When a couple gets divorced then one or both parties’ pensions might be distributed between the couple.
In many cases this is done by the pension owner having a percentage of their pension being deducted from their fund. That percentage is then credited to a pension in the other partner’s name. This is called “pension sharing.”
In other cases the a couple might agree an alternative arrangement called “offsetting.”
Offsetting means the receiving party takes less of the pension owners’ fund. In return, they keep more of the equity in the house or other capital assets, such as savings or investments.
This can be attractive to the receiving party because the money or equity they get to keep is of more immediate use to them.

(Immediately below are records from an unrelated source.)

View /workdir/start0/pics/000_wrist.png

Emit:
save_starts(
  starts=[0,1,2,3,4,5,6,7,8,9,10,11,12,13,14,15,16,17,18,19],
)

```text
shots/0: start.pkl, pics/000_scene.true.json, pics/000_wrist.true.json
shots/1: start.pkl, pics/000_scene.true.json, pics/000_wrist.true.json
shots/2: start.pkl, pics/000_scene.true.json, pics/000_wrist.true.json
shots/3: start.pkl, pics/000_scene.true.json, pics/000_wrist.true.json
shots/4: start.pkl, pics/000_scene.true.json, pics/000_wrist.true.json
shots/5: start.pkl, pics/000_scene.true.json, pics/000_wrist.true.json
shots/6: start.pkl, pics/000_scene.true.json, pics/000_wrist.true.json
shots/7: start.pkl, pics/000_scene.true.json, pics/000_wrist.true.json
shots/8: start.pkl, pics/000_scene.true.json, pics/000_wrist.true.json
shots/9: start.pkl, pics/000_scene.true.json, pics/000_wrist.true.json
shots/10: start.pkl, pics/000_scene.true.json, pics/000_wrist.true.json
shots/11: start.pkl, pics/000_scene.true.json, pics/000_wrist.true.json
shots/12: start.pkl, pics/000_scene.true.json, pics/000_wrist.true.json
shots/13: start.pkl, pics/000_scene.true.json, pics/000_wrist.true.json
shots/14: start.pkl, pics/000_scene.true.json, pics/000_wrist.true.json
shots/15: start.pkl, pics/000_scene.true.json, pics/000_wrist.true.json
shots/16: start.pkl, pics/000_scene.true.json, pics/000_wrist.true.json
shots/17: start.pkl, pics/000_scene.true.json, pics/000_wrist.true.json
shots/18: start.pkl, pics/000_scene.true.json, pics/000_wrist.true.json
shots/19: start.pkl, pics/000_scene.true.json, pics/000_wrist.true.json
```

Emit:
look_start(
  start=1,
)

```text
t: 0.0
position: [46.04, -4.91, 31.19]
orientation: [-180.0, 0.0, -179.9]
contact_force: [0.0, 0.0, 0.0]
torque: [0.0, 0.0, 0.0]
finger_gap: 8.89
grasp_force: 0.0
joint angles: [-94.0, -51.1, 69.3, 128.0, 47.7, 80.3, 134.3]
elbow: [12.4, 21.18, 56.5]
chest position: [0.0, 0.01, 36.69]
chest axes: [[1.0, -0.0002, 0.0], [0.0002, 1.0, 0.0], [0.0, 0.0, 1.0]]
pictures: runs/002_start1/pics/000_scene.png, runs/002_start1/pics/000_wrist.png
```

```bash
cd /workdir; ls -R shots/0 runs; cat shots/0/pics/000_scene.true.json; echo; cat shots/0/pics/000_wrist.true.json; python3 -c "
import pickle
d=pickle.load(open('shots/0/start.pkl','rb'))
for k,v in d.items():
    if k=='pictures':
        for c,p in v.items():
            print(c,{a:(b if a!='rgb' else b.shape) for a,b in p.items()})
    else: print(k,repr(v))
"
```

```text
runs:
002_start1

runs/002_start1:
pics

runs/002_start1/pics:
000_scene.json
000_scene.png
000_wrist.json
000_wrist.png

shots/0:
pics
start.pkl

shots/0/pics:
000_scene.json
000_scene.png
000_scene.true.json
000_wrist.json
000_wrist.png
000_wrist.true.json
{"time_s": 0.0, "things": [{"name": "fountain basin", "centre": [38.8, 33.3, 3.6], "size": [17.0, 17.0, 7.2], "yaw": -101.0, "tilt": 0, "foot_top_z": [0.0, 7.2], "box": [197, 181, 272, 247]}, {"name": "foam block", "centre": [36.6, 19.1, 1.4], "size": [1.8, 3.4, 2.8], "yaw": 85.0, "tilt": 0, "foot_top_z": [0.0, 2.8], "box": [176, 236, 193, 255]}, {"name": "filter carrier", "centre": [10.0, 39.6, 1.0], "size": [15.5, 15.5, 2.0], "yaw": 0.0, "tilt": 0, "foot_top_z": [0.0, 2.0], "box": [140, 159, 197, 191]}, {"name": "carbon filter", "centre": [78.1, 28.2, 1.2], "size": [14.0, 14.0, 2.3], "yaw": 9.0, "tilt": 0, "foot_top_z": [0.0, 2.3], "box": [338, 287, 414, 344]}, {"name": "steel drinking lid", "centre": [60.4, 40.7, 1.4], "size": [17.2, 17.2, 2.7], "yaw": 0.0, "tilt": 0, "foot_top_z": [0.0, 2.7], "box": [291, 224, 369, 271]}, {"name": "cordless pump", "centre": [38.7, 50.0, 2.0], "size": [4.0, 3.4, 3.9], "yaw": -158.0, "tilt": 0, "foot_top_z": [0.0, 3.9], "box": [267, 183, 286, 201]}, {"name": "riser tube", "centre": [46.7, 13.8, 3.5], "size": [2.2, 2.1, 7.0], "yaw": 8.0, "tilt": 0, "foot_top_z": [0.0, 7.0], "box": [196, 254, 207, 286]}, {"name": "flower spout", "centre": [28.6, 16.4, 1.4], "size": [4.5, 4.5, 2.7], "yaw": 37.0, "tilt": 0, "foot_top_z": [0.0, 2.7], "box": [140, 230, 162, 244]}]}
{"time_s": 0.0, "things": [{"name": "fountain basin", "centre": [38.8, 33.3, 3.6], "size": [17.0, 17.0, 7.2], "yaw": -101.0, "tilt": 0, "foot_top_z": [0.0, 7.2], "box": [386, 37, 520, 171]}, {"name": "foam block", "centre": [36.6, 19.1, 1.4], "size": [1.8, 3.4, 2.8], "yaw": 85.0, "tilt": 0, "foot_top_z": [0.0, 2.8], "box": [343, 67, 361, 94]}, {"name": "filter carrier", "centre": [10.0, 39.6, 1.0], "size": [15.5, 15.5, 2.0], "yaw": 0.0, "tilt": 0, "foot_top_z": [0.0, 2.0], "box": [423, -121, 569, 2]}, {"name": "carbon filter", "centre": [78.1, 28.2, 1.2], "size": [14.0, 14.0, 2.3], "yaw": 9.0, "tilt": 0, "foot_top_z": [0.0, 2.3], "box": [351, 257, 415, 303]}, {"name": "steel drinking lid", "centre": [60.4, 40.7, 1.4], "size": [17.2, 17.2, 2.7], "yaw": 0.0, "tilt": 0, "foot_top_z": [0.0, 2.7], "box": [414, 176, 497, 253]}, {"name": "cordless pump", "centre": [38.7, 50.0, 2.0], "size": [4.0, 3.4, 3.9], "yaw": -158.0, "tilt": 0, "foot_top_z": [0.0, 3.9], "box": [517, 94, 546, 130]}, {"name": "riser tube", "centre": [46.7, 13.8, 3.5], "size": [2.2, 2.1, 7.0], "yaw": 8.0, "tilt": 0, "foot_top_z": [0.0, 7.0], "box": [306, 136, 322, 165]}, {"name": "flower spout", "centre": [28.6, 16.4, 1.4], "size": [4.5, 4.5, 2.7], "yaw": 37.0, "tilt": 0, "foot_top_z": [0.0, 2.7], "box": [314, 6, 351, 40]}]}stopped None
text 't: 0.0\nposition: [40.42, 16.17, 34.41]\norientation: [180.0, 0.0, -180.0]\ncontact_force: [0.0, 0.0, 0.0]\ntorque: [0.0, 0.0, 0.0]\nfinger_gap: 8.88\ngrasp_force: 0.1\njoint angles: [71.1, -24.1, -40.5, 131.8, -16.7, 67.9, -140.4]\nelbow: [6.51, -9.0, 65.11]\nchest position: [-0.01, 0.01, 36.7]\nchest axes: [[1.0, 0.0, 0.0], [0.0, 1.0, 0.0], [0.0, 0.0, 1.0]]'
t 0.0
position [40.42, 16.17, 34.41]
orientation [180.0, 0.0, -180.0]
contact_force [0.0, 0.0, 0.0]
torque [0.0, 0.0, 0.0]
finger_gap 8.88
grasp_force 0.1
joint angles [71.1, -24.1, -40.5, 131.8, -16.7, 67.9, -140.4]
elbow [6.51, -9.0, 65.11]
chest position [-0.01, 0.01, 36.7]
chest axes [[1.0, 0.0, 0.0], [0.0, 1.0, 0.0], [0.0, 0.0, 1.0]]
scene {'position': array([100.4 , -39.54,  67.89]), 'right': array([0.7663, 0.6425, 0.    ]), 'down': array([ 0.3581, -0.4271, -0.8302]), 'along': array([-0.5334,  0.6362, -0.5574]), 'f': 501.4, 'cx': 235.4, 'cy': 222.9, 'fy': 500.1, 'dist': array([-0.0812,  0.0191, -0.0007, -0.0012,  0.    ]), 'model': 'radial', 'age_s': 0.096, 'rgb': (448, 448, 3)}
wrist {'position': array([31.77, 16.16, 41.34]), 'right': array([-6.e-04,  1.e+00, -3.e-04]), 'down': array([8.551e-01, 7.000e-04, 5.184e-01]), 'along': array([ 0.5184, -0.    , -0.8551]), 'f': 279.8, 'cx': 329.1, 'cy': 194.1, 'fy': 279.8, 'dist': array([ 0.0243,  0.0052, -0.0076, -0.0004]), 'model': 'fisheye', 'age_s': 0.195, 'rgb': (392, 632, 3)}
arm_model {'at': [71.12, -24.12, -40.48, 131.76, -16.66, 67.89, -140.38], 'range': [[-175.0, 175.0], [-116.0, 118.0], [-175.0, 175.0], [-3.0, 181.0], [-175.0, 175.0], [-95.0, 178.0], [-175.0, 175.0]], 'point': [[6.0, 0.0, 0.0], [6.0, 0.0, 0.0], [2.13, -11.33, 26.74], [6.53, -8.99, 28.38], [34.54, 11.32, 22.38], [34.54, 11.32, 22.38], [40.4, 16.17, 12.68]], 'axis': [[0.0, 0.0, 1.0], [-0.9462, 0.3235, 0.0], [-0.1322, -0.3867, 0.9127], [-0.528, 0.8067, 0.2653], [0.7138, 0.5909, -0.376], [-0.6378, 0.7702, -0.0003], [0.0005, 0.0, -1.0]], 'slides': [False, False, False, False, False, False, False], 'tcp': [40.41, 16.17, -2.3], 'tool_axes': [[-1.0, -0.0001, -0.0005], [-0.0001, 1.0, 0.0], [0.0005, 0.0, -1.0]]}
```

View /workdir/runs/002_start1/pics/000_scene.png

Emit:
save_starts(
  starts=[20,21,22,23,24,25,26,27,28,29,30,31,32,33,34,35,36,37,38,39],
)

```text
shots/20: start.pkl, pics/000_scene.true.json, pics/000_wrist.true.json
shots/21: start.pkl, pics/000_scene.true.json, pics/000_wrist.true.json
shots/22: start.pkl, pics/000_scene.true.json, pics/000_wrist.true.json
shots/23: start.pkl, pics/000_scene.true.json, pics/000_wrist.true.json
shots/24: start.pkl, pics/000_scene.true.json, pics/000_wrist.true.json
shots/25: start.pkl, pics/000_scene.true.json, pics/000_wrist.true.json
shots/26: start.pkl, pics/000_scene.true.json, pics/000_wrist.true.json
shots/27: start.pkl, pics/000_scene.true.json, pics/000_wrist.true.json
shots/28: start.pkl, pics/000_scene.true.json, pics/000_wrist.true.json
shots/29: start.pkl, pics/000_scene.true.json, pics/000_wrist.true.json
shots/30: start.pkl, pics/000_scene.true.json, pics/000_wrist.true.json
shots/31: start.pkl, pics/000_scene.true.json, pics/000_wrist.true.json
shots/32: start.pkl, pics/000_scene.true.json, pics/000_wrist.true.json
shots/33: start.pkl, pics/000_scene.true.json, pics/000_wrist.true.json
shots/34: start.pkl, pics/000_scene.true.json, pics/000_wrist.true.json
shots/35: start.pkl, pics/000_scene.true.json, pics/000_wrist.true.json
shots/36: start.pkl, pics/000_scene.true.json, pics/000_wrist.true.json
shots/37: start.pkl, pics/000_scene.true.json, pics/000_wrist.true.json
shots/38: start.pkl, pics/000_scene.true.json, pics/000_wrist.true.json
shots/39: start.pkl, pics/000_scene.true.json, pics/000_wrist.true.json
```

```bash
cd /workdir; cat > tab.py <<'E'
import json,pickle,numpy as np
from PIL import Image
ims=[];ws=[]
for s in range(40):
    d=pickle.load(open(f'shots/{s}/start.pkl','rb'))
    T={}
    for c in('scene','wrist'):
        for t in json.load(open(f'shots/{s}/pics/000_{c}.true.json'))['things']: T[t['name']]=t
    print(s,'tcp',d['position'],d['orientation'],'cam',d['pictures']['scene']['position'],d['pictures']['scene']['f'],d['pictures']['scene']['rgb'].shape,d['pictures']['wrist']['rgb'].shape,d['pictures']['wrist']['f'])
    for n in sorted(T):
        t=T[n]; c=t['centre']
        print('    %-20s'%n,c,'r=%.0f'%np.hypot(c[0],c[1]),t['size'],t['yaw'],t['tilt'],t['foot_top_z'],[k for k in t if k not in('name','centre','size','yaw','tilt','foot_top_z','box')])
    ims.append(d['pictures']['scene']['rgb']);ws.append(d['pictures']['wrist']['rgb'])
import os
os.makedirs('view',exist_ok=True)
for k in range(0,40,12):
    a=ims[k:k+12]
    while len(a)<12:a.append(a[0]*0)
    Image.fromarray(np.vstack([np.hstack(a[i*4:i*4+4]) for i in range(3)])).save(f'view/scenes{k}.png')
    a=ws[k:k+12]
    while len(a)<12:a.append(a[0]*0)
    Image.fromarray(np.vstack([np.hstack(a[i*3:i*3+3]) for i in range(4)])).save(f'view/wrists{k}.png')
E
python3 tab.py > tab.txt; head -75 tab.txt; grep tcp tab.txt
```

A pension share, on the other hand, might not be of any use to the receiving party for quite a while. Many pension funds, for example, can only be accessed at 55. Even then, there could be tax penalties to be paid if they wanted to take out money from a pension before a more conventional retirement age of, say, 67 years of age.
Typically, only 25% of a pension fund can be withdrawn tax free. If the remainder of the pension share fund is subsequently relied upon to pay out a monthly pension payment, then income tax might also have to be paid.
Using equity in a property or other savings to offset the receiving party’s pension claim requires careful attention.
Proper consideration has to be given to precisely how much the pension owning party has to pay. It is too simplistic to assume that the payment should be a simple pound for pound trade-off.
For example, if a couple owned a house with £500,000 equity in it and the husband had a pension worth a similar amount, could the non-pension owning spouse say “I’ll keep the house and you keep your pension?”
The couple could agree to do this and many couples do. The agreement is logical on one hand.
The wife is offsetting her potential claim for one half of her husband’s pension – amounting to £250,000 - by keeping hold of his assumed half-interest in the house – also £250,000. One equals and offsets the other.
Let us consider, first, the risk for the paying party.
The pension owning party will likely be paying too much in equity or capital if the potential pension claim is paid off, or offset, pound for pound. It is often possible to agree a discount to reflect the fact that the receiving partner will get certain advantages in having capital rather than the pension funds or to reflect tax savings that they might otherwise benefit from.
A wife, for example, who keeps more of the equity in the family home, is unlikely to have to pay tax on that. Had she taken the pension share then she might have had to pay tax when she withdrew money from the pension fund or possibly pay income tax on the future monthly pension payments that she would receive in her retirement.
Similarly, if the husband is retaining more of his pension then he might have a higher tax liability in the future than he would if he took some capital now.
It is possible, therefore, to discount the capital paid to offset a pension share claim either for the tax that is saved or to compensate the pension owner for the extra tax they might have to pay.
There is another basis for discounting the capital that is paid instead of pension share, and this is called the “utility discount.” This can apply if the receiving party is free to use the capital they retain or receive in any way they want and, critically, whenever they want instead of waiting to age 55 or full retirement age.
The recently released Guide to the Treatment of Pensions on Divorce suggests that the discount that might be applied for tax and utility purposes could be between 20-40% or even higher.
In our example set out above, therefore, the husband might only have to pay his wife with £150,000 of additional capital to offset her claim against, say, £250,000 of pension funds.
Clearly the numbers being used here are for illustration purposes only and the incidence of complicating factors also minimised but the point remains; failing to fully consider the extent of discounts on offset pension claims may lose the paying party money.
Likewise, there could be risks for the receiving party in offsetting agreements. We will discuss this in greater depth in a future article but will summarise the risk here.
The greatest risk is that the receiving party’s wish or need to retain the family home overrides considerations about future income and benefit.
Financial modelling can show how taking more capital up- front results in the receiving party being comparatively worse off in the medium to longer term.
The party who retains the pension, usually combined with a far greater salary, is able to purchase a replacement home and subsequently pay down the mortgage on it. As time passes, they benefit from the full tax-free lump sum from their pension and pension income for the rest of their life.
The party who has retained the house has the short-term benefit but can soon find themselves falling behind their partner in capital and income terms, especially when it comes to retirement age. Whereas the pension holder has secure housing and a guaranteed income for life, the party retaining the home might find they have to downsize to release capital to meet living expenses.